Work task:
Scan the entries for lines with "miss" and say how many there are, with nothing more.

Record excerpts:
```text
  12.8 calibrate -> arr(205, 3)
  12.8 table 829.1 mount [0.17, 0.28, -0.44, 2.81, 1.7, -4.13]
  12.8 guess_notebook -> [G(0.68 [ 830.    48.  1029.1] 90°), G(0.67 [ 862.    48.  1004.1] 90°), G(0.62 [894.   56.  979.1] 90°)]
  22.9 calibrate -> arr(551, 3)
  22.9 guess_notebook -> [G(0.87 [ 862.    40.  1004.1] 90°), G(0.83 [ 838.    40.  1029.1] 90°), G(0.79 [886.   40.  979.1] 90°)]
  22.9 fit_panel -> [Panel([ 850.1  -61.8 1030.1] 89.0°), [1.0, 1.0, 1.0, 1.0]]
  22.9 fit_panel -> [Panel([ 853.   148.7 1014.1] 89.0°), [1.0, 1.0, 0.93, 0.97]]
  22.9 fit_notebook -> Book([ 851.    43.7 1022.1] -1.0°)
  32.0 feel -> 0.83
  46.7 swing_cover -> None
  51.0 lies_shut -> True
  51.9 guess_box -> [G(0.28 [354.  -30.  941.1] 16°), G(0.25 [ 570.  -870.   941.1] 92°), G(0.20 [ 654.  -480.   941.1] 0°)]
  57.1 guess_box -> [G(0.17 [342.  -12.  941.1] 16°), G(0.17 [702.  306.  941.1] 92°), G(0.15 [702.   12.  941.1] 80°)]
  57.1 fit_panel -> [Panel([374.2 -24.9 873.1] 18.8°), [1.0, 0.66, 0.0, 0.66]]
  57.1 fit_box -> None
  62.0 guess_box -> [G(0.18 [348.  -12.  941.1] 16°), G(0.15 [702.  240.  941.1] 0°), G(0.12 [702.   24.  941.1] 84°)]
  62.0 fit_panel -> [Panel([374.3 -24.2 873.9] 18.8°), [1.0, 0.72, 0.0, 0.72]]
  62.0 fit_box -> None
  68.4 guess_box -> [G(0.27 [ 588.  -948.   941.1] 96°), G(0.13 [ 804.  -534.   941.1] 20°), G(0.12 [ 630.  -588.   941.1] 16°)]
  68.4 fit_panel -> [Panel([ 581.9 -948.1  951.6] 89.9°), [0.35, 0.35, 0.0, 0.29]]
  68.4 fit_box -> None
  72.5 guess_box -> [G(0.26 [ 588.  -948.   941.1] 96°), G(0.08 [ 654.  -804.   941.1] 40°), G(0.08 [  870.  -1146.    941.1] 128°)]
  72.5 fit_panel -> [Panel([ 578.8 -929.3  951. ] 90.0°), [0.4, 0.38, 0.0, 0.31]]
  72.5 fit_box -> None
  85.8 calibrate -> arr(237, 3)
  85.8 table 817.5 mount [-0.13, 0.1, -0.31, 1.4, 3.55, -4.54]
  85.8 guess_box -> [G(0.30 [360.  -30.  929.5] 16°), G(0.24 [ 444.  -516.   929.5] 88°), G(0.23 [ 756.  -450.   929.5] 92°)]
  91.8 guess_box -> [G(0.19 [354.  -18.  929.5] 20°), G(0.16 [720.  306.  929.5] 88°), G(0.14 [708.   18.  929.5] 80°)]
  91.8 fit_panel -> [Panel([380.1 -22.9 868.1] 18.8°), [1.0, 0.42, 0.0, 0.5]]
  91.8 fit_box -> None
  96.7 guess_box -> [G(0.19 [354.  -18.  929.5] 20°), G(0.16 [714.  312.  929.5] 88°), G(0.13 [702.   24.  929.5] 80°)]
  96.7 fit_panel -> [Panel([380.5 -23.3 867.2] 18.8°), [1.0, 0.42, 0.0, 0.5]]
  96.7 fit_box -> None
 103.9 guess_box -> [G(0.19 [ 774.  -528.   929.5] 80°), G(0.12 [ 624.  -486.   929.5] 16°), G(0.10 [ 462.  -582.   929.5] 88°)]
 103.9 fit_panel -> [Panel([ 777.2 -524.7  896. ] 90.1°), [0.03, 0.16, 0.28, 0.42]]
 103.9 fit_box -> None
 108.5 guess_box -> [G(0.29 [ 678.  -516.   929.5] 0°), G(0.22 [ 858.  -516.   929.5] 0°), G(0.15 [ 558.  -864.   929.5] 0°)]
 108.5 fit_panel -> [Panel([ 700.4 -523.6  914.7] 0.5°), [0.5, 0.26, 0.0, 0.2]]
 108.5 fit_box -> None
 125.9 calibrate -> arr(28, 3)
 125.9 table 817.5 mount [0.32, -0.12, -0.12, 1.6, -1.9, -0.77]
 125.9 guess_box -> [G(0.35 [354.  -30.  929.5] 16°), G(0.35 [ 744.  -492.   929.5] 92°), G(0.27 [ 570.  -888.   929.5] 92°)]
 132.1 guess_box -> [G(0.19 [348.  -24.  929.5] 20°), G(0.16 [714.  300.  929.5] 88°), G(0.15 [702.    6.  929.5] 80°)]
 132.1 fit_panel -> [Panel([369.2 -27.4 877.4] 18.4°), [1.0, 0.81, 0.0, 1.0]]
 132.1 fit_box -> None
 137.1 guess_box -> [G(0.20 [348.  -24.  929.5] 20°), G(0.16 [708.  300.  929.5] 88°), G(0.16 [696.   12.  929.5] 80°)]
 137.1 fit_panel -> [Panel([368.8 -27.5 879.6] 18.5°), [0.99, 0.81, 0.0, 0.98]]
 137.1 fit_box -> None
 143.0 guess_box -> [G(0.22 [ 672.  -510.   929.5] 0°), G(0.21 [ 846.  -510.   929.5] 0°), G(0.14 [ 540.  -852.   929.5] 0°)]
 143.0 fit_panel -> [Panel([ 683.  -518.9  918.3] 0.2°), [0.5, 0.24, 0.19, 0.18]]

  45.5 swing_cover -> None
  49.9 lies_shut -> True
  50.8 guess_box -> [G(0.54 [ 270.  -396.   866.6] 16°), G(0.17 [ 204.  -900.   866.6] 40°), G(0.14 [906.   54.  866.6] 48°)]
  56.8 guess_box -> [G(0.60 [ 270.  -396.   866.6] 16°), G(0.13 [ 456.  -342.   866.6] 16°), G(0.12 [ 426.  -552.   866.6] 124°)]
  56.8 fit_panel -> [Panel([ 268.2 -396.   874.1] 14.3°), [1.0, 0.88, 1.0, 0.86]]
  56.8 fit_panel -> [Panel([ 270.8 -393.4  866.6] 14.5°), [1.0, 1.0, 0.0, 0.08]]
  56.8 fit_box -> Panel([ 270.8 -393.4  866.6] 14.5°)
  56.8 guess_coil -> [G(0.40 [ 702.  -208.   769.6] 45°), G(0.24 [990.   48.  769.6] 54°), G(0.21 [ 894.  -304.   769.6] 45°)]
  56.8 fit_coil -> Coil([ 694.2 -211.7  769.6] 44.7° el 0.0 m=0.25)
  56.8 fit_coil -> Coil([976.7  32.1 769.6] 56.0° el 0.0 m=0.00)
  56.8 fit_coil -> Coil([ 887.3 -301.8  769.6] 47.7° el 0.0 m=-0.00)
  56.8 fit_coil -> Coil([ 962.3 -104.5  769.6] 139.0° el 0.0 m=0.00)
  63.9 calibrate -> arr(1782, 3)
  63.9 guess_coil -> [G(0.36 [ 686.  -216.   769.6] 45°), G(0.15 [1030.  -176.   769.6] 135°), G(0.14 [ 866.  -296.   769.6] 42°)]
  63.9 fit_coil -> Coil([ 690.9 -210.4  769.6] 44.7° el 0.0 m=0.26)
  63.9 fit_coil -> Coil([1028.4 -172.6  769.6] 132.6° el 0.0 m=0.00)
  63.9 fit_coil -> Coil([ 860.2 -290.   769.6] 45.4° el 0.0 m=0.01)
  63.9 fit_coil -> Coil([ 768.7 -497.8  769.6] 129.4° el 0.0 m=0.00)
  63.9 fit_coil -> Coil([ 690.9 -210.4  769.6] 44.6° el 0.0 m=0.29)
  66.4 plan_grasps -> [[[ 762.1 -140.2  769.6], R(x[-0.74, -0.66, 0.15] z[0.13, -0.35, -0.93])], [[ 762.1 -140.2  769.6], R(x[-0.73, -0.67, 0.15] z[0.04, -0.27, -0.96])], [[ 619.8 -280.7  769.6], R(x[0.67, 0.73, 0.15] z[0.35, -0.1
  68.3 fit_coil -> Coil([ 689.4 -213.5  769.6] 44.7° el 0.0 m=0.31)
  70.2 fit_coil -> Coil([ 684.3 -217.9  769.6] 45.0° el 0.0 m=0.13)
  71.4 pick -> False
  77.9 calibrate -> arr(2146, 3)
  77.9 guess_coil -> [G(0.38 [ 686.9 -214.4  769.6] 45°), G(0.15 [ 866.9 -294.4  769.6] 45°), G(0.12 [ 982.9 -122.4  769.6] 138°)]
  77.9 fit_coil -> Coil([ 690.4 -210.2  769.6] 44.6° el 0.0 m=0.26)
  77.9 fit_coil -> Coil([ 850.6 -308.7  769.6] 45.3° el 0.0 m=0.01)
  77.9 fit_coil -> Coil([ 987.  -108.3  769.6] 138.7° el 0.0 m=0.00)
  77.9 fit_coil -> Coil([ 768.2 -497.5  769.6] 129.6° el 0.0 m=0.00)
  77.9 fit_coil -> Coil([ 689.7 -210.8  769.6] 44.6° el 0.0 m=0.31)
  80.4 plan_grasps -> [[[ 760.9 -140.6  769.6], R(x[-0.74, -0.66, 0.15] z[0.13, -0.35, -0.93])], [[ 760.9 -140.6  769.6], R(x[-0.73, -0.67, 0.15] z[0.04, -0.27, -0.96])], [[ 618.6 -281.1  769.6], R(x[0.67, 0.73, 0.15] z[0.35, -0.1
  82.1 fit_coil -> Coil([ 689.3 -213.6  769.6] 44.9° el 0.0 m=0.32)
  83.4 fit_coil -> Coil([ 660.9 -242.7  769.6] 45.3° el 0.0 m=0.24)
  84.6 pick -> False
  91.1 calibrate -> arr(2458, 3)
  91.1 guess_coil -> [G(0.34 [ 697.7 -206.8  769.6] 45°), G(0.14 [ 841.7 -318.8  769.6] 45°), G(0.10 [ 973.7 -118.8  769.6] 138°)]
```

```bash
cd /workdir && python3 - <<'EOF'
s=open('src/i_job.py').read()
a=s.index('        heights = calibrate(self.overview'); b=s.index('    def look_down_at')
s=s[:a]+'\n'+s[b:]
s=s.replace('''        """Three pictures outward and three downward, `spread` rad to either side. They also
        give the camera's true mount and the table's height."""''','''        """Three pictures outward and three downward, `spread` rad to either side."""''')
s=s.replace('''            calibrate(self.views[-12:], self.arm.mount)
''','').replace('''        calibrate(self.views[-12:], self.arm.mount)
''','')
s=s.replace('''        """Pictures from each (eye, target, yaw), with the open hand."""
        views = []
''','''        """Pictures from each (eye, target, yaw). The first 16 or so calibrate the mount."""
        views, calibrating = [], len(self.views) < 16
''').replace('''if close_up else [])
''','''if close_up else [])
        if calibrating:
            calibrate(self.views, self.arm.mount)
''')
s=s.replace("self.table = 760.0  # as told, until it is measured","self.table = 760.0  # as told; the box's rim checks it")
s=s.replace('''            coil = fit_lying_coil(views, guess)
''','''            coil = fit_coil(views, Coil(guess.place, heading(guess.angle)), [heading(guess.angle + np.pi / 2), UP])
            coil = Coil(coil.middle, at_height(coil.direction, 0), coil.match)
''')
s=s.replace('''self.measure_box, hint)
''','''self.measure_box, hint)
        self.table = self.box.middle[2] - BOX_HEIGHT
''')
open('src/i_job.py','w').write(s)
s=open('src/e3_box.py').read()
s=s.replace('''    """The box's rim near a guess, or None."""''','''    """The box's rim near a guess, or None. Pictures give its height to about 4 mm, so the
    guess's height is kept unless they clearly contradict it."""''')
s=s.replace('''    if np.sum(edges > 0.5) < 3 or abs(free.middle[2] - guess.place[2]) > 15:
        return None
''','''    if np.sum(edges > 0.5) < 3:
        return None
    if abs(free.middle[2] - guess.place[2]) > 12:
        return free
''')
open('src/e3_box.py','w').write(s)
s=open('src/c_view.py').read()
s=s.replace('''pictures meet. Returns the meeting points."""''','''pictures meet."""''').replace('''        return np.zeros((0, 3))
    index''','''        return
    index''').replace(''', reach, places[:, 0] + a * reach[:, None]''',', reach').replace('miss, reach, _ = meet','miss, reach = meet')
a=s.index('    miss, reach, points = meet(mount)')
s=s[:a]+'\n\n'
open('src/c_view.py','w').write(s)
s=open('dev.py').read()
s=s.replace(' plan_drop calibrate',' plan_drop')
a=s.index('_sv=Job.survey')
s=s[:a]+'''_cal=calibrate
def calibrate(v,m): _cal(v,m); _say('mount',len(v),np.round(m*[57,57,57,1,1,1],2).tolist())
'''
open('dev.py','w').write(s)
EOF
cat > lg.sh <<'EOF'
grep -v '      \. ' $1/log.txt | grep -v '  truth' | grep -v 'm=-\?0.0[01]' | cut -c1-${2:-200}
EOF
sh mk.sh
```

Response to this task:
2